La fertilité du script de Rossio et Elliott se vérifie à l’apparition des premiers cadres. Car si le papier est garni d’intentions louables et de chemins alléchants, Verbinski ne se contente d’être bercé par l’intrigue. Au contraire, il se cramponne à la barre et transforme l’entreprise en spectacle orgastique, capitaine d’une technique à toute épreuve. Le cinéaste démontre ses capacités de compositeur en façonnant des images picturales, tableaux sublimement éclairés par le ciel caribéen ou la lueur chancelante d’une bougie. La démarche soigneuse, discernable par le choix d’une lumière au rendu naturel et d’un découpage précis, permet à l’univers de Pirates des Caraïbes de se matérialiser, d’incarner davantage qu’un décor tropical. Du fracas des vagues à la simple oscillation d’un navire, les éléments débordent de part et d’autre.
Néanmoins, et malgré son application exemplaire lors de dialogues détendus, c’est par le biais du mouvement que Gore Verbinski cultive l’étincelle. Capter les gigotements compulsifs de pirates loufoques (et les restituer convenablement) n’est chose aisée. La direction entreprise vise à coller ces braves personnages pour ne jamais les lâcher, échafauder un lien consistant, jusqu’à retranscrire le vertige des acrobaties. Le metteur en scène expérimente, lors de courtes scènes, des plans rapprochés à l’extrême, au plus près du faciès effaré de l’équipage, tandis qu’il frôle une mort certaine. Un bref instant qui joint l’action trépidante à l’humour absurde, dans la pure tradition de la franchise. Cependant, le morceau de bravoure technique réside en un troisième acte improbablement fantasmagorique, qui voit ses héros explorer un territoire en ruine. La caméra fixée à une roue déchaînée, le réalisateur conçoit une séquence chorégraphique et diablement agencée, conduite par le déferlement circulaire.
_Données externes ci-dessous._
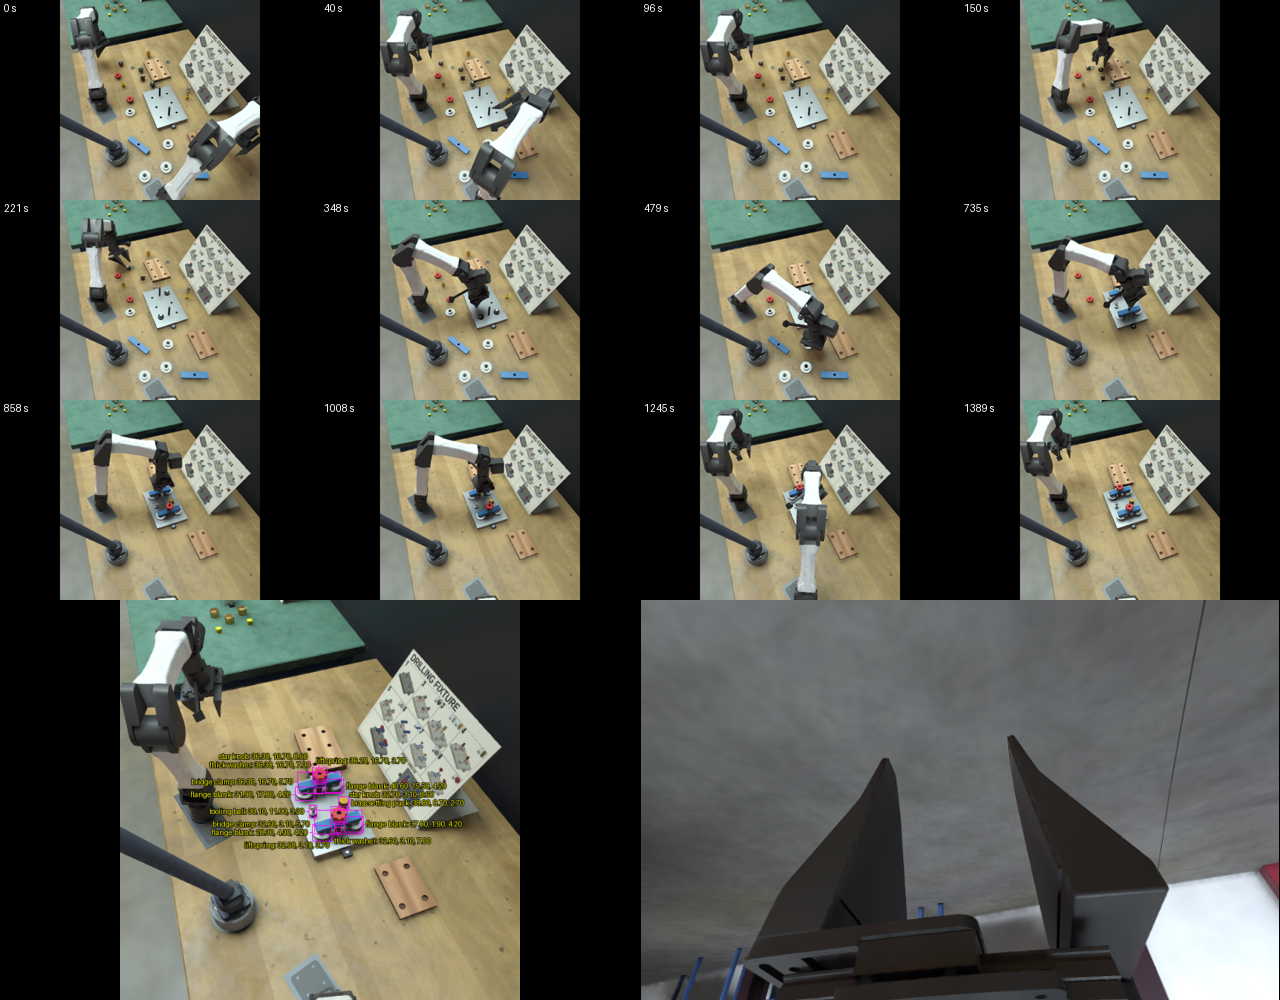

La rythmique comique ingérée, Verbinski n’en oublie pas le grandiose et la majesté des légendes abordées. Scrupuleusement, le réalisateur veille à inclure ses monstres par la voie la plus percutante et réitère l’impact à chacune de leurs apparitions. Une séquence en apparence sobre s’en retrouve épiquement magnifiée – en atteste le passage musical de Davy Jones, quasi-surréaliste et hors du temps, où le thème de Hans Zimmer est littéralement pianoté par l’antagoniste. Et si le ridicule peut ponctuellement esquinter Sparrow, le metteur en scène n’a aucun mal à lui insuffler héroïsme et grandeur, affirmant son statut d’icône.

Nombre de folies visuelles sont réalisables grâce au savoir-faire rarement égalé de la société Industrial Light & Magic, créée par George Lucas lui-même pendant la préparation de La Guerre des étoiles. Les animateurs s’appliquent aux illusions de batailles navales et chimères marines, dont l’œuvre ultime demeure Davy Jones, vilain numérique de la tête aux pieds. Textures et animations sont examinées pour approcher la réalité, soutenues par la performance excentrique d’un Bill Nighy enveloppé de capteurs. D’une précision ébouriffante – culmine l’impression que la pieuvre humanoïde est tangible –, le travail d’ILM fut récompensé en 2007 par l’Académie des Oscars. Une consécration pour l’entreprise de Lucas (désormais aux mains de Walt Disney Company), qui venait d’accoucher d’un futur objet culte du septième art.
Conclusion
La soixante-dix-neuvième édition des Oscars évoqua à quatre reprises Le Secret du coffre maudit, nommé pour sa direction artistique, son montage et mixage sonore. Reconnaissance méritée pour l’opus supérieur, plus dense et fougueux que son prédécesseur, moins encombré et maniéré que le suivant. En tout point, le deuxième volet assure l’héritage, digne successeur d’une épopée romanesque, élargissant ses horizons, élevant ses mythes. Un modèle de blockbuster, calibré pour joindre la démesure du grand spectacle et une mélodieuse palette d’émotions.